Introduction
The autonomic nervous system (ANS) controls involuntary functions of the body such as heart rate, digestion, breathing, glandular secretion and smooth muscle activity. Drugs acting on the ANS are widely used in clinical practice for conditions like asthma, hypertension, shock, glaucoma and digestive disorders. Understanding the basic organisation of ANS helps in learning how these drugs work.
Divisions of the ANS
The ANS has two major divisions:
- Sympathetic nervous system (SNS)
- Parasympathetic nervous system (PNS)
Both systems work together to maintain balance (homeostasis). The sympathetic system prepares the body for emergencies (“fight or flight”), while the parasympathetic system maintains normal daily functions (“rest and digest”).
Sympathetic Nervous System
Sympathetic nerves originate from the thoracic and lumbar regions of the spinal cord. They supply the heart, lungs, blood vessels, glands and smooth muscles.
Key Features
- Pre-ganglionic nerve fibres are short.
- Post-ganglionic fibres are long.
- Main neurotransmitters: acetylcholine (ACh) at the ganglia and noradrenaline (NA) at the target organs.
Important Receptors
- Alpha receptors: involved in blood vessel contraction and pupil dilatation.
- Beta receptors: control heart rate, bronchodilatation and metabolic effects.
Physiological Actions
- Heart rate and blood pressure increase.
- Bronchi dilate.
- Pupils dilate.
- Blood diverted to muscles.
- Gastrointestinal activity decreases.
Parasympathetic Nervous System
Parasympathetic nerves arise mainly from the cranial nerves (especially vagus nerve) and sacral spinal cord.
Key Features
- Pre-ganglionic fibres are long and reach close to organs.
- Post-ganglionic fibres are short.
- Main neurotransmitter: acetylcholine at both ganglia and effector organs.
Important Receptors
- Muscarinic receptors (M1–M5): present on smooth muscles, glands and heart.
- Nicotinic receptors: present at ganglia and neuromuscular junction.
Physiological Actions
- Heart rate decreases.
- Bronchi constrict.
- Pupils constrict.
- Digestion and glandular secretion increase.
Neurotransmission in the ANS
Communication in the ANS occurs through chemical messengers called neurotransmitters.
Cholinergic Transmission (ACh)
- Released from pre-ganglionic fibres of both SNS and PNS.
- Acts at muscarinic and nicotinic receptors.

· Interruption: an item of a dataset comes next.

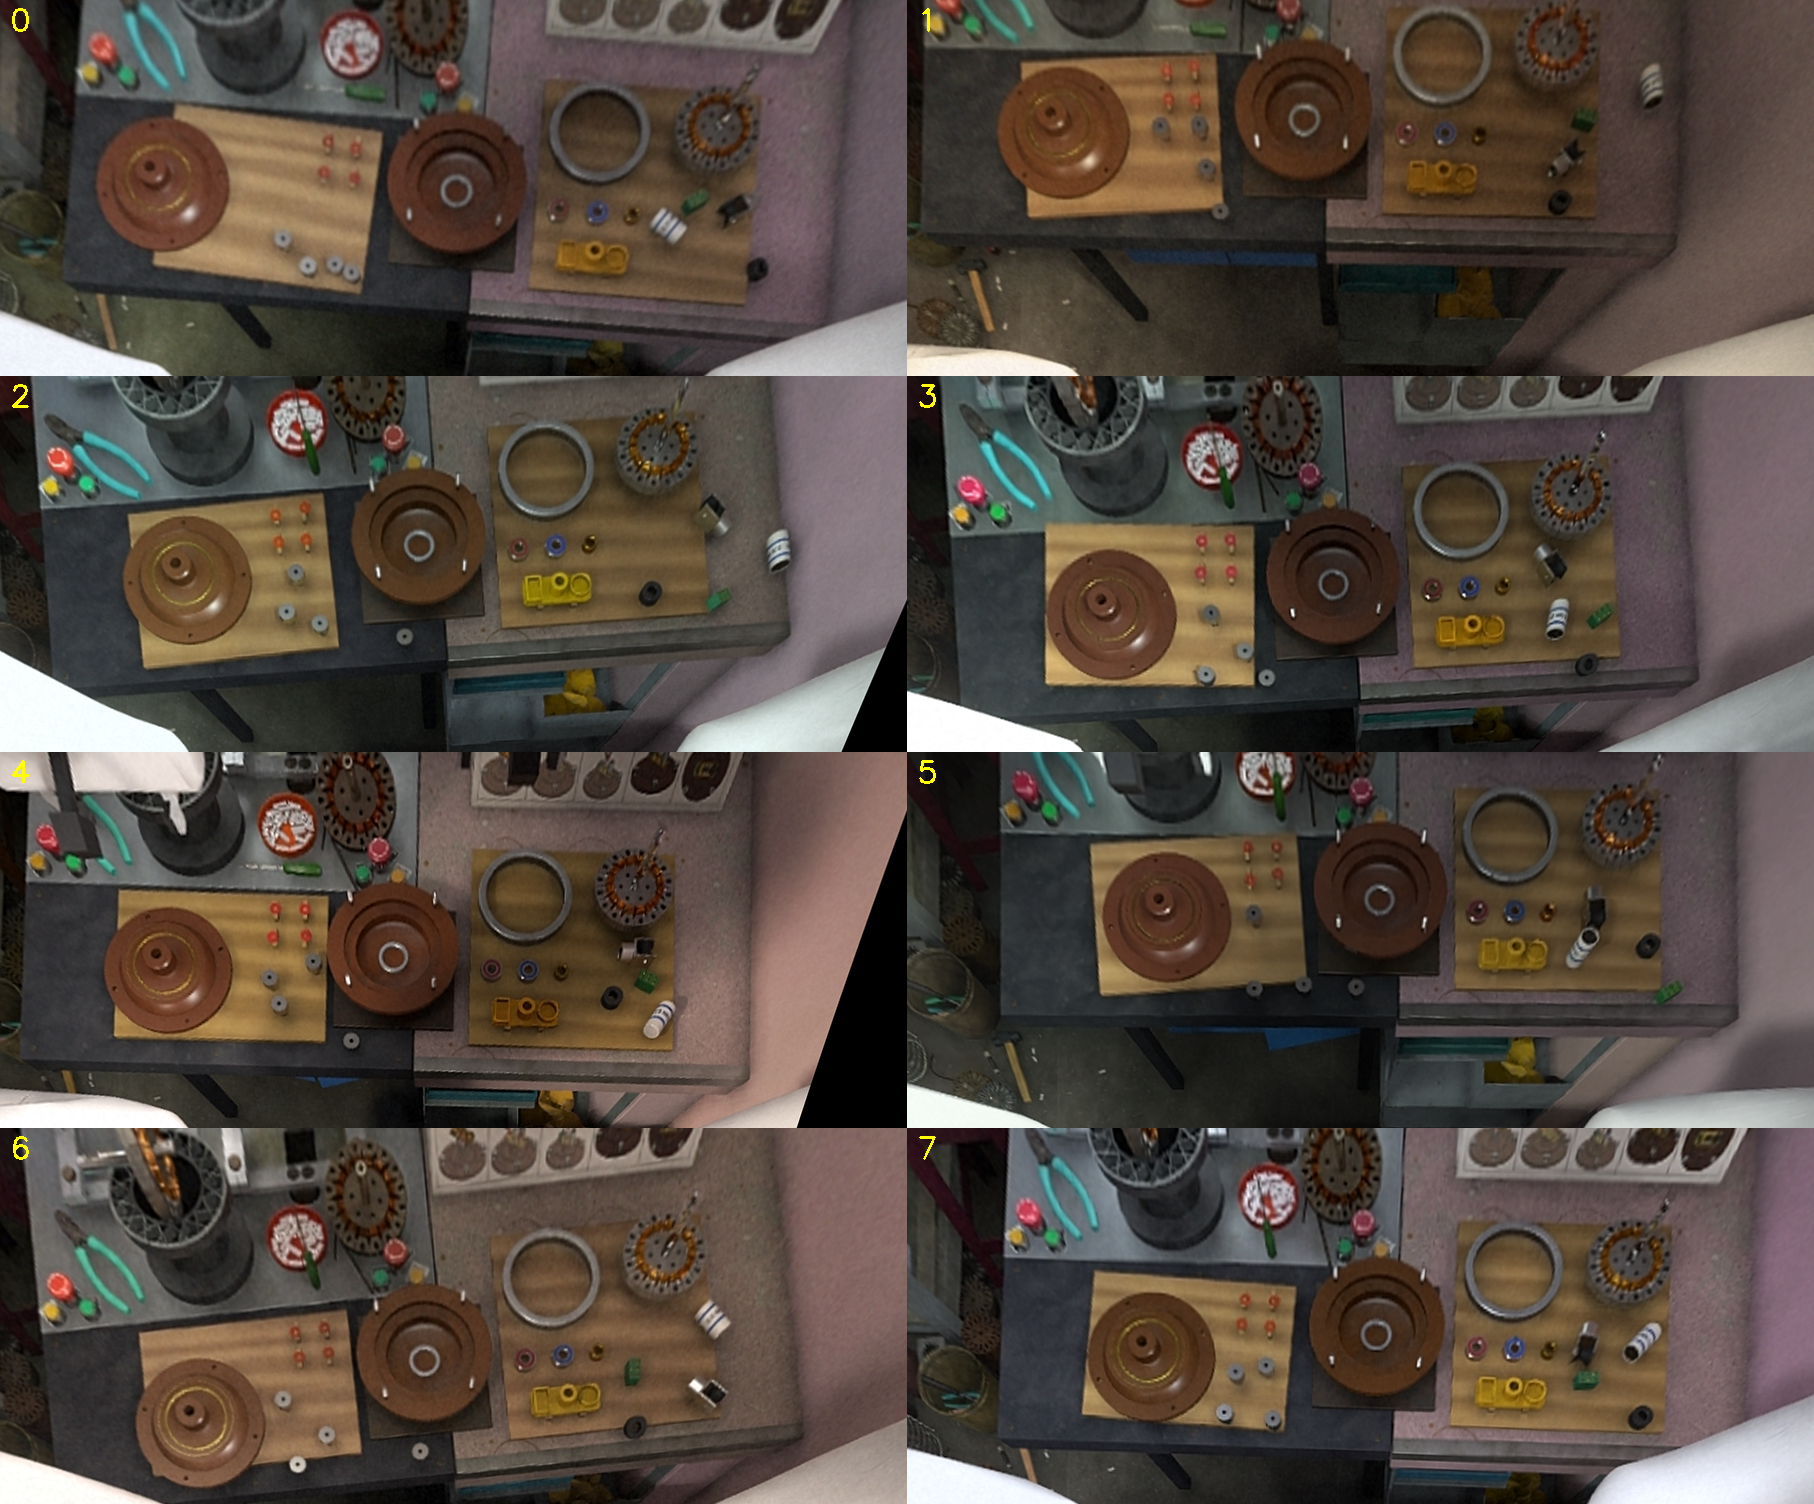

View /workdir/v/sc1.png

Adrenergic Transmission (NA/Adrenaline)
- Released by sympathetic post-ganglionic fibres.
- Acts on alpha and beta receptors.
How Drugs Act on the ANS
Drugs acting on ANS target neurotransmitters or their receptors. They either mimic or block normal autonomic activity.
1. Cholinergic Drugs (Parasympathomimetics)
These drugs increase the action of the parasympathetic system.
Effects
- Decrease heart rate
- Increase salivation and digestion
- Constrict pupils
Examples
- Pilocarpine – used in glaucoma.
- Neostigmine – increases muscle strength in myasthenia gravis.
2. Anticholinergic Drugs (Parasympatholytics)
These drugs block the action of acetylcholine.
Effects
- Increase heart rate
- Reduce secretions
- Cause pupil dilation
- Relax smooth muscles
Examples
- Atropine – used for bradycardia.
- Ipratropium – used in asthma.
3. Adrenergic Drugs (Sympathomimetics)
These drugs mimic the sympathetic system.
Effects
- Increase heart rate and blood pressure
- Dilate bronchi
- Increase blood glucose
Examples
- Adrenaline – used in anaphylaxis.
- Salbutamol – used in asthma.
4. Adrenergic Blockers (Sympatholytics)
These drugs block sympathetic activity.
Types
- Alpha-blockers: prazosin (used in hypertension).
- Beta-blockers: propranolol, atenolol (used in hypertension, angina).
Clinical Importance of ANS Drugs
Drugs acting on ANS are important in many clinical conditions:
- Asthma – bronchodilators like salbutamol.
- Hypertension – beta-blockers and alpha-blockers.
- Glaucoma – pilocarpine, beta-blockers.
- Shock and cardiac arrest – adrenaline.
- Pre-anaesthetic medication – atropine.